Department of Internal Medicine and Specialistic Units Clinical Immunoematology Immunohematology U.O.C. Immunohematology, Transfusion Medicine and Organ Transplant Immunology (SIMT), Regional Reference Laboratory of Transplant Immunology (LIT), Department of Internal Medicine and Specialist Units, Azienda Universitaria Policlinico (AOU), Second University of Naples (SUN), Naples, Italy.

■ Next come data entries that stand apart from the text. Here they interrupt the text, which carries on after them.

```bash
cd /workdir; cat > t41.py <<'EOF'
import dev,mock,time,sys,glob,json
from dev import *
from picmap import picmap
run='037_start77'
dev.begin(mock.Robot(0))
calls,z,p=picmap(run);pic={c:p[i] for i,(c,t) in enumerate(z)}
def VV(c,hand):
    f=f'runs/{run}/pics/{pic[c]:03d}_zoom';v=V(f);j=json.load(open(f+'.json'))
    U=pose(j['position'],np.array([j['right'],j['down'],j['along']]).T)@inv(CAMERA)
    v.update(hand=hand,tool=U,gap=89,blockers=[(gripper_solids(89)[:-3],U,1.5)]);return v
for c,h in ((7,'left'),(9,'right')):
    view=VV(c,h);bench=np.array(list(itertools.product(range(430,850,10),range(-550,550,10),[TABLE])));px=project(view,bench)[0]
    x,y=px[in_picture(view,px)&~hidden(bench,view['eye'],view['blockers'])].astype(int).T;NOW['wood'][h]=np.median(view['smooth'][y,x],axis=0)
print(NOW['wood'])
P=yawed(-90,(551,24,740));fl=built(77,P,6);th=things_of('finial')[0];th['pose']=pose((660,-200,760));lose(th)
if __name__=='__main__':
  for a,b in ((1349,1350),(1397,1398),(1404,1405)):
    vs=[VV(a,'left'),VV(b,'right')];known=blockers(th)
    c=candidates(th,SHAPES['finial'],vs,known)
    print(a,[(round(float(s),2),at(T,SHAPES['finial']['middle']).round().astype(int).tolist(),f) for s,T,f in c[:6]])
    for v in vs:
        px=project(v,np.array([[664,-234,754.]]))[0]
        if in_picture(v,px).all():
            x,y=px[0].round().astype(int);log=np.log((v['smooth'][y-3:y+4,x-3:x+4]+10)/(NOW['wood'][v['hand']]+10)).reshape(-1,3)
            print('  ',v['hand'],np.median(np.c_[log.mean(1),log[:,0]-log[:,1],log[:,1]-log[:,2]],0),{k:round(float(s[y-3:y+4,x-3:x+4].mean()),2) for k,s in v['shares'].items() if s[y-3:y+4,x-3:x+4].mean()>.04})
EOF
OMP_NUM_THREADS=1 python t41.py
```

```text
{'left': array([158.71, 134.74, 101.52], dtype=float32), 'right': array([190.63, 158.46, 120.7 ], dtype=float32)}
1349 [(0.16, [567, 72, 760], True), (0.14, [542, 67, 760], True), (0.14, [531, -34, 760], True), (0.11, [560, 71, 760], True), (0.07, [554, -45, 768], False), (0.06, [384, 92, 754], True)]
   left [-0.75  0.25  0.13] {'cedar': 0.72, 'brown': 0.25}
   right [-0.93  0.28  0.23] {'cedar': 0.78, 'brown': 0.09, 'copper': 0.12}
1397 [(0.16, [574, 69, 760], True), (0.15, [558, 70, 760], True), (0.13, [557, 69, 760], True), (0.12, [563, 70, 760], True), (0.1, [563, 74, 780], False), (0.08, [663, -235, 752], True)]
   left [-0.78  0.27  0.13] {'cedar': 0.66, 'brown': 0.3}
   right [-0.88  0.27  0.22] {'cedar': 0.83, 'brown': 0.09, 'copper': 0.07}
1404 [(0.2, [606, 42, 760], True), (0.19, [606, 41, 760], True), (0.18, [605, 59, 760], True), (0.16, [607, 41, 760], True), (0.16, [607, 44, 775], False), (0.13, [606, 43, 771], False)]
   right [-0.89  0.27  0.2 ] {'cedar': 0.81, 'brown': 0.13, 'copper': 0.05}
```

Department of Clinical Immunology, Copenhagen University Hospital, Rigshospitalet, Copenhagen, Denmark.

出版信息

Transfus Apher Sci. 2017 Apr;56(2):206-213. doi: 10.1016/j.transci.2016.11.007. Epub 2016 Dec 9.

Abstract

Red cell alloimmunization is a serious problem in chronically transfused patients. A number of high-throughput DNA assays have been developed to extend or replace traditional serologic antigen typing. DNA-based typing methods may be easily automated and multiplexed, and provide reliable information on a patient. Molecular genotyping promises to become cheaper, being not dependent on serologic immunoglobulin reagents. Patients with hemoglobinopathies could benefit from receiving extended genomic typing. This could limit post transfusional complications depending on subtle antigenic differences between donors and patients. Patient/donor compatibility extended beyond the phenotype Rh/Kell may allows improved survival of transfused units of red blood cells (RBC) and lead to reduced need for blood transfusion and leading to less iron overload and reduced risk of alloimmunization. Here we discuss the advantages and limitations of current techniques, that detect only predefined genetic variants. In contrast, target enrichment next-generation sequencing (NGS) has been used to detect both known and de novo genetic polymorphisms, including single-nucleotide polymorphisms, indels (insertions/deletions), and structural variations. NGS approaches can be used to develop an extended blood group genotyping assay system.

摘要

红细胞同种免疫是长期输血患者面临的一个严重问题。已经开发了许多高通量DNA检测方法来扩展或取代传统的血清学抗原分型。基于DNA的分型方法易于自动化和多重化,并能提供关于患者的可靠信息。分子基因分型有望变得更便宜,因为它不依赖血清学免疫球蛋白试剂。血红蛋白病患者可能会从接受扩展的基因组分型中受益。这可以根据供体和患者之间细微的抗原差异来减少输血后并发症。超越Rh/Kell表型的患者/供体相容性可能会提高红细胞(RBC)输注单位的存活率,并减少输血需求,从而减少铁过载和同种免疫风险。在这里,我们讨论了当前仅检测预定义基因变异的技术的优点和局限性。相比之下,靶向富集下一代测序(NGS)已被用于检测已知和新生的基因多态性,包括单核苷酸多态性、插入缺失(插入/缺失)和结构变异。NGS方法可用于开发扩展的血型基因分型检测系统。